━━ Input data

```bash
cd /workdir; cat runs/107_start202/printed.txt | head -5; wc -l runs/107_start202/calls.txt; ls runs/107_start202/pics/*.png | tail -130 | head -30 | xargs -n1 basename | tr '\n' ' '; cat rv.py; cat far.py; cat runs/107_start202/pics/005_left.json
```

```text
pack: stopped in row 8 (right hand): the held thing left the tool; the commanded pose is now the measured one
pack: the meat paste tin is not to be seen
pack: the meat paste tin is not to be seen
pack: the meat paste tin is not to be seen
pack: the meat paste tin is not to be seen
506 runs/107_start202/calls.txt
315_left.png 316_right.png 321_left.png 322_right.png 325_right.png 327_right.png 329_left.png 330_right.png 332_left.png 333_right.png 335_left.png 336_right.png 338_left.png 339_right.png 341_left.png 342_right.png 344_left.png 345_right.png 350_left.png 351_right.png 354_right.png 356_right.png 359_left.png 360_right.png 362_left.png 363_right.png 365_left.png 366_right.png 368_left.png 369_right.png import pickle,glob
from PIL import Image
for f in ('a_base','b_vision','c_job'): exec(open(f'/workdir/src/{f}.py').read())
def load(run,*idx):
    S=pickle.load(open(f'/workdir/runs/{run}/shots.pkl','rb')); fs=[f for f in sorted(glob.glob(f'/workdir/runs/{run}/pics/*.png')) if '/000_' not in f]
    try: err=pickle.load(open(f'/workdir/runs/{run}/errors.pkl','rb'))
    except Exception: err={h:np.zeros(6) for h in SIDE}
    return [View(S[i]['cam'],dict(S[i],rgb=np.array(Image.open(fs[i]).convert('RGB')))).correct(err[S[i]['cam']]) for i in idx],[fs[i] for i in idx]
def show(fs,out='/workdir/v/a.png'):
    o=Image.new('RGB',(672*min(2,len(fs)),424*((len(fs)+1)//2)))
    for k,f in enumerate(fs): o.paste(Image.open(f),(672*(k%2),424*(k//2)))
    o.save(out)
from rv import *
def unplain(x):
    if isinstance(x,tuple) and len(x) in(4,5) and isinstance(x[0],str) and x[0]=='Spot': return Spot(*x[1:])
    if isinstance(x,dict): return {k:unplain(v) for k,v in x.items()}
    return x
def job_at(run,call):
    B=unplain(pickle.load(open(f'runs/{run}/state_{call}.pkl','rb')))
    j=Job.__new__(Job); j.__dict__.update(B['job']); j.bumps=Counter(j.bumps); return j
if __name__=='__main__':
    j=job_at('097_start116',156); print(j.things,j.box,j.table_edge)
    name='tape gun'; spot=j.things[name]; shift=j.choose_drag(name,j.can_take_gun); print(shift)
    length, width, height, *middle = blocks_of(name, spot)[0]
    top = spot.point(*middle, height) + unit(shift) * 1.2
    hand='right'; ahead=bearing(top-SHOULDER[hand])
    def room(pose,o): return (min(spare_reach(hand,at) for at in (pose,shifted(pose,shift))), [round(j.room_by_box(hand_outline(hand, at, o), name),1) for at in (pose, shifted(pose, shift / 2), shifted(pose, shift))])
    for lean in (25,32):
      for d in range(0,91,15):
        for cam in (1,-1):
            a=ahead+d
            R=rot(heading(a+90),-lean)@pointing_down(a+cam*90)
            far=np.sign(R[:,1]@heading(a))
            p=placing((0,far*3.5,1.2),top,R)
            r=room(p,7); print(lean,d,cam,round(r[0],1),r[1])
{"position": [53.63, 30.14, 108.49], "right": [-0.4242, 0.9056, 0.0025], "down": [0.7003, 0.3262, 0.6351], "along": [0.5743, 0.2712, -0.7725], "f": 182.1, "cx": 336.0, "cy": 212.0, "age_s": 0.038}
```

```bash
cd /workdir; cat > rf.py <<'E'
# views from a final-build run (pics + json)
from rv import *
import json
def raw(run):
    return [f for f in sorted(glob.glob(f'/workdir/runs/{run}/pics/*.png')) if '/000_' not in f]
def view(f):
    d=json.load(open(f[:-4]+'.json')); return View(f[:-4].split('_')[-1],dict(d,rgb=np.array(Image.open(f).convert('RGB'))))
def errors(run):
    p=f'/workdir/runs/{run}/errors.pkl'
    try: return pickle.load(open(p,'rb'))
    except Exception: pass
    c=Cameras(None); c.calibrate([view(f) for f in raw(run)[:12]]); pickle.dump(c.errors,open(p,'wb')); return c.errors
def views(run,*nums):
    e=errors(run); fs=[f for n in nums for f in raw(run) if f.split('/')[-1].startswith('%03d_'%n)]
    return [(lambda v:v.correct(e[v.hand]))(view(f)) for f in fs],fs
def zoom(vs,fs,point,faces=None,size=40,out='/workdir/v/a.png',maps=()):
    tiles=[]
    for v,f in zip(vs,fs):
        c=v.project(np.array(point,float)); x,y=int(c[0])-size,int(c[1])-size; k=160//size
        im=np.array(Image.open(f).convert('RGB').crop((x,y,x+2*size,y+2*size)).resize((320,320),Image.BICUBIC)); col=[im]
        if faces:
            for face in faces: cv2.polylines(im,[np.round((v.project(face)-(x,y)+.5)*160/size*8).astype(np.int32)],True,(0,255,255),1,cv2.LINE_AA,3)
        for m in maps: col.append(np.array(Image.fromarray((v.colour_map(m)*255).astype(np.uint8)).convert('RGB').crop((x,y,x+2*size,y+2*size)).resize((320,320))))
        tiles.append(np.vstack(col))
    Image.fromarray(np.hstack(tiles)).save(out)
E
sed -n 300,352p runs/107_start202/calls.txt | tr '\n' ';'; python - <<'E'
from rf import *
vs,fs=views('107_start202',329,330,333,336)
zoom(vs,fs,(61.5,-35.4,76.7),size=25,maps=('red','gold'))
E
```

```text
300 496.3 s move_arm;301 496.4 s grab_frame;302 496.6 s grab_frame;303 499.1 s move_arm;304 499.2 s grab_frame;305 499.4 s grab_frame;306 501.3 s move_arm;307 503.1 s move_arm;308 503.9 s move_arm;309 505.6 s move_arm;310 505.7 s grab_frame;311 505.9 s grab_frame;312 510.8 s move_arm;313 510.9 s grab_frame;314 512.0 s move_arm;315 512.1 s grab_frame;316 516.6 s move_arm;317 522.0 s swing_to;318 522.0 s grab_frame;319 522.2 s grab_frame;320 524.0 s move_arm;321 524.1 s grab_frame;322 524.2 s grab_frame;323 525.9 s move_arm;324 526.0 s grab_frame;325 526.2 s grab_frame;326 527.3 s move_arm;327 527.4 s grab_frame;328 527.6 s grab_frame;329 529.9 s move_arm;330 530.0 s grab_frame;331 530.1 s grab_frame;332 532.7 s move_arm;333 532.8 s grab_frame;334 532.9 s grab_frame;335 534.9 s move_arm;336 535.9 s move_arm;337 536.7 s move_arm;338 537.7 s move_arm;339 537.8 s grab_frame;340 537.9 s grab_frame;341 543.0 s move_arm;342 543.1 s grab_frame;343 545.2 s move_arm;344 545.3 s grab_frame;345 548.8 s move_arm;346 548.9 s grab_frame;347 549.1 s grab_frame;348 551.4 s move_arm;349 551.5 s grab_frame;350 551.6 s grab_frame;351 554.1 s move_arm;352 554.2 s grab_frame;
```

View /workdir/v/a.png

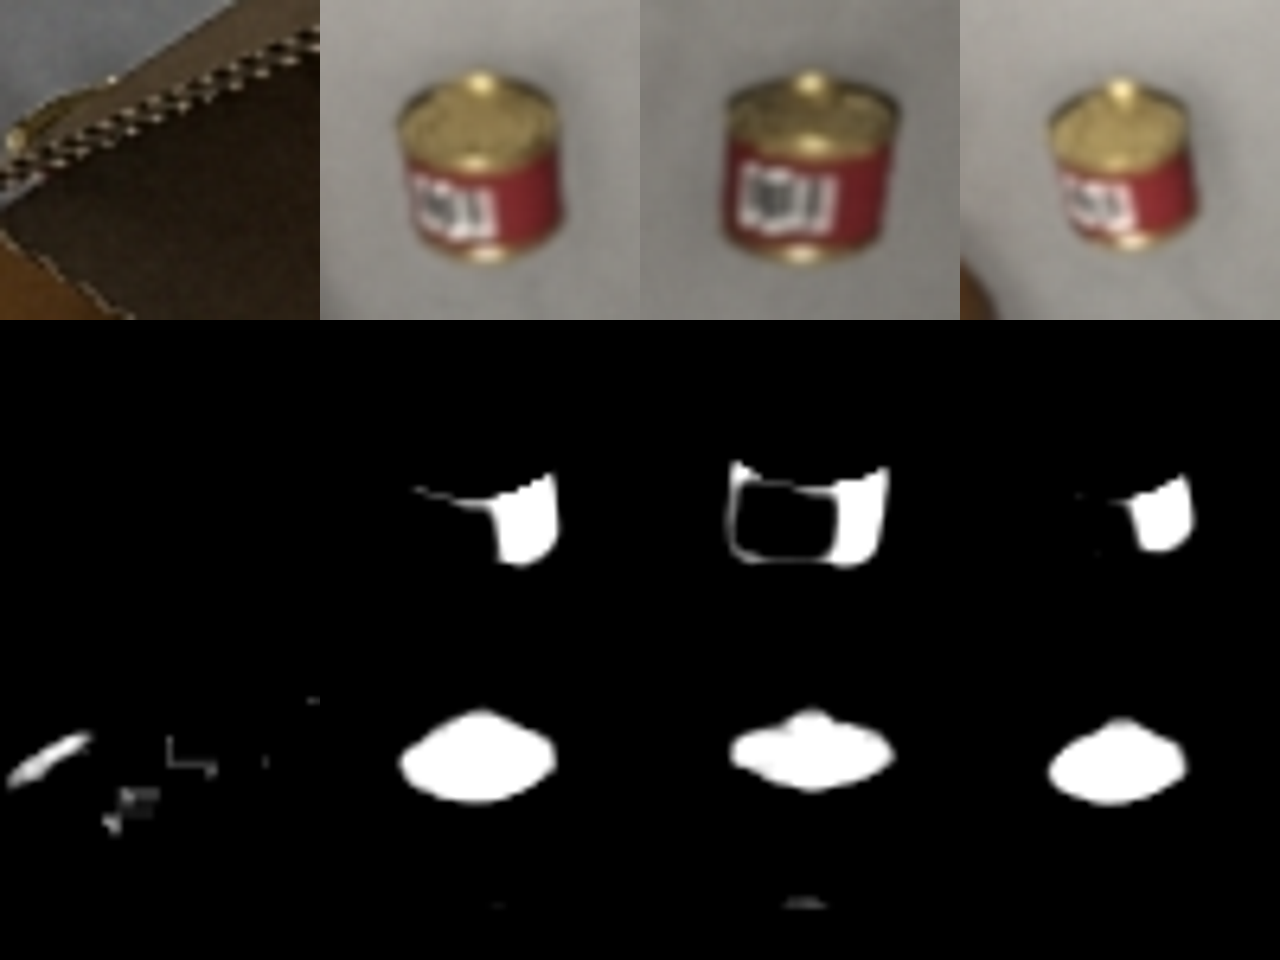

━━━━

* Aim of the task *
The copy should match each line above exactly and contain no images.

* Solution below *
```bash
cd /workdir; cat runs/107_start202/printed.txt | head -5; wc -l runs/107_start202/calls.txt; ls runs/107_start202/pics/*.png | tail -130 | head -30 | xargs -n1 basename | tr '\n' ' '; cat rv.py; cat far.py; cat runs/107_start202/pics/005_left.json
```

```text
pack: stopped in row 8 (right hand): the held thing left the tool; the commanded pose is now the measured one
pack: the meat paste tin is not to be seen
pack: the meat paste tin is not to be seen
pack: the meat paste tin is not to be seen
pack: the meat paste tin is not to be seen
506 runs/107_start202/calls.txt
315_left.png 316_right.png 321_left.png 322_right.png 325_right.png 327_right.png 329_left.png 330_right.png 332_left.png 333_right.png 335_left.png 336_right.png 338_left.png 339_right.png 341_left.png 342_right.png 344_left.png 345_right.png 350_left.png 351_right.png 354_right.png 356_right.png 359_left.png 360_right.png 362_left.png 363_right.png 365_left.png 366_right.png 368_left.png 369_right.png import pickle,glob
from PIL import Image
for f in ('a_base','b_vision','c_job'): exec(open(f'/workdir/src/{f}.py').read())
def load(run,*idx):
    S=pickle.load(open(f'/workdir/runs/{run}/shots.pkl','rb')); fs=[f for f in sorted(glob.glob(f'/workdir/runs/{run}/pics/*.png')) if '/000_' not in f]
    try: err=pickle.load(open(f'/workdir/runs/{run}/errors.pkl','rb'))
    except Exception: err={h:np.zeros(6) for h in SIDE}
    return [View(S[i]['cam'],dict(S[i],rgb=np.array(Image.open(fs[i]).convert('RGB')))).correct(err[S[i]['cam']]) for i in idx],[fs[i] for i in idx]
def show(fs,out='/workdir/v/a.png'):
    o=Image.new('RGB',(672*min(2,len(fs)),424*((len(fs)+1)//2)))
    for k,f in enumerate(fs): o.paste(Image.open(f),(672*(k%2),424*(k//2)))
    o.save(out)
from rv import *
def unplain(x):
    if isinstance(x,tuple) and len(x) in(4,5) and isinstance(x[0],str) and x[0]=='Spot': return Spot(*x[1:])
    if isinstance(x,dict): return {k:unplain(v) for k,v in x.items()}
    return x
def job_at(run,call):
    B=unplain(pickle.load(open(f'runs/{run}/state_{call}.pkl','rb')))
    j=Job.__new__(Job); j.__dict__.update(B['job']); j.bumps=Counter(j.bumps); return j
if __name__=='__main__':
    j=job_at('097_start116',156); print(j.things,j.box,j.table_edge)
    name='tape gun'; spot=j.things[name]; shift=j.choose_drag(name,j.can_take_gun); print(shift)
    length, width, height, *middle = blocks_of(name, spot)[0]
    top = spot.point(*middle, height) + unit(shift) * 1.2
    hand='right'; ahead=bearing(top-SHOULDER[hand])
    def room(pose,o): return (min(spare_reach(hand,at) for at in (pose,shifted(pose,shift))), [round(j.room_by_box(hand_outline(hand, at, o), name),1) for at in (pose, shifted(pose, shift / 2), shifted(pose, shift))])
    for lean in (25,32):
      for d in range(0,91,15):
        for cam in (1,-1):
            a=ahead+d
            R=rot(heading(a+90),-lean)@pointing_down(a+cam*90)
            far=np.sign(R[:,1]@heading(a))
            p=placing((0,far*3.5,1.2),top,R)
            r=room(p,7); print(lean,d,cam,round(r[0],1),r[1])
{"position": [53.63, 30.14, 108.49], "right": [-0.4242, 0.9056, 0.0025], "down": [0.7003, 0.3262, 0.6351], "along": [0.5743, 0.2712, -0.7725], "f": 182.1, "cx": 336.0, "cy": 212.0, "age_s": 0.038}
```

```bash
cd /workdir; cat > rf.py <<'E'
# views from a final-build run (pics + json)
from rv import *
import json
def raw(run):
    return [f for f in sorted(glob.glob(f'/workdir/runs/{run}/pics/*.png')) if '/000_' not in f]
def view(f):
    d=json.load(open(f[:-4]+'.json')); return View(f[:-4].split('_')[-1],dict(d,rgb=np.array(Image.open(f).convert('RGB'))))
def errors(run):
    p=f'/workdir/runs/{run}/errors.pkl'
    try: return pickle.load(open(p,'rb'))
    except Exception: pass
    c=Cameras(None); c.calibrate([view(f) for f in raw(run)[:12]]); pickle.dump(c.errors,open(p,'wb')); return c.errors
def views(run,*nums):
    e=errors(run); fs=[f for n in nums for f in raw(run) if f.split('/')[-1].startswith('%03d_'%n)]
    return [(lambda v:v.correct(e[v.hand]))(view(f)) for f in fs],fs
def zoom(vs,fs,point,faces=None,size=40,out='/workdir/v/a.png',maps=()):
    tiles=[]
    for v,f in zip(vs,fs):
        c=v.project(np.array(point,float)); x,y=int(c[0])-size,int(c[1])-size; k=160//size
        im=np.array(Image.open(f).convert('RGB').crop((x,y,x+2*size,y+2*size)).resize((320,320),Image.BICUBIC)); col=[im]
        if faces:
            for face in faces: cv2.polylines(im,[np.round((v.project(face)-(x,y)+.5)*160/size*8).astype(np.int32)],True,(0,255,255),1,cv2.LINE_AA,3)
        for m in maps: col.append(np.array(Image.fromarray((v.colour_map(m)*255).astype(np.uint8)).convert('RGB').crop((x,y,x+2*size,y+2*size)).resize((320,320))))
        tiles.append(np.vstack(col))
    Image.fromarray(np.hstack(tiles)).save(out)
E
sed -n 300,352p runs/107_start202/calls.txt | tr '\n' ';'; python - <<'E'
from rf import *
vs,fs=views('107_start202',329,330,333,336)
zoom(vs,fs,(61.5,-35.4,76.7),size=25,maps=('red','gold'))
E
```

```text
300 496.3 s move_arm;301 496.4 s grab_frame;302 496.6 s grab_frame;303 499.1 s move_arm;304 499.2 s grab_frame;305 499.4 s grab_frame;306 501.3 s move_arm;307 503.1 s move_arm;308 503.9 s move_arm;309 505.6 s move_arm;310 505.7 s grab_frame;311 505.9 s grab_frame;312 510.8 s move_arm;313 510.9 s grab_frame;314 512.0 s move_arm;315 512.1 s grab_frame;316 516.6 s move_arm;317 522.0 s swing_to;318 522.0 s grab_frame;319 522.2 s grab_frame;320 524.0 s move_arm;321 524.1 s grab_frame;322 524.2 s grab_frame;323 525.9 s move_arm;324 526.0 s grab_frame;325 526.2 s grab_frame;326 527.3 s move_arm;327 527.4 s grab_frame;328 527.6 s grab_frame;329 529.9 s move_arm;330 530.0 s grab_frame;331 530.1 s grab_frame;332 532.7 s move_arm;333 532.8 s grab_frame;334 532.9 s grab_frame;335 534.9 s move_arm;336 535.9 s move_arm;337 536.7 s move_arm;338 537.7 s move_arm;339 537.8 s grab_frame;340 537.9 s grab_frame;341 543.0 s move_arm;342 543.1 s grab_frame;343 545.2 s move_arm;344 545.3 s grab_frame;345 548.8 s move_arm;346 548.9 s grab_frame;347 549.1 s grab_frame;348 551.4 s move_arm;349 551.5 s grab_frame;350 551.6 s grab_frame;351 554.1 s move_arm;352 554.2 s grab_frame;
```

View /workdir/v/a.png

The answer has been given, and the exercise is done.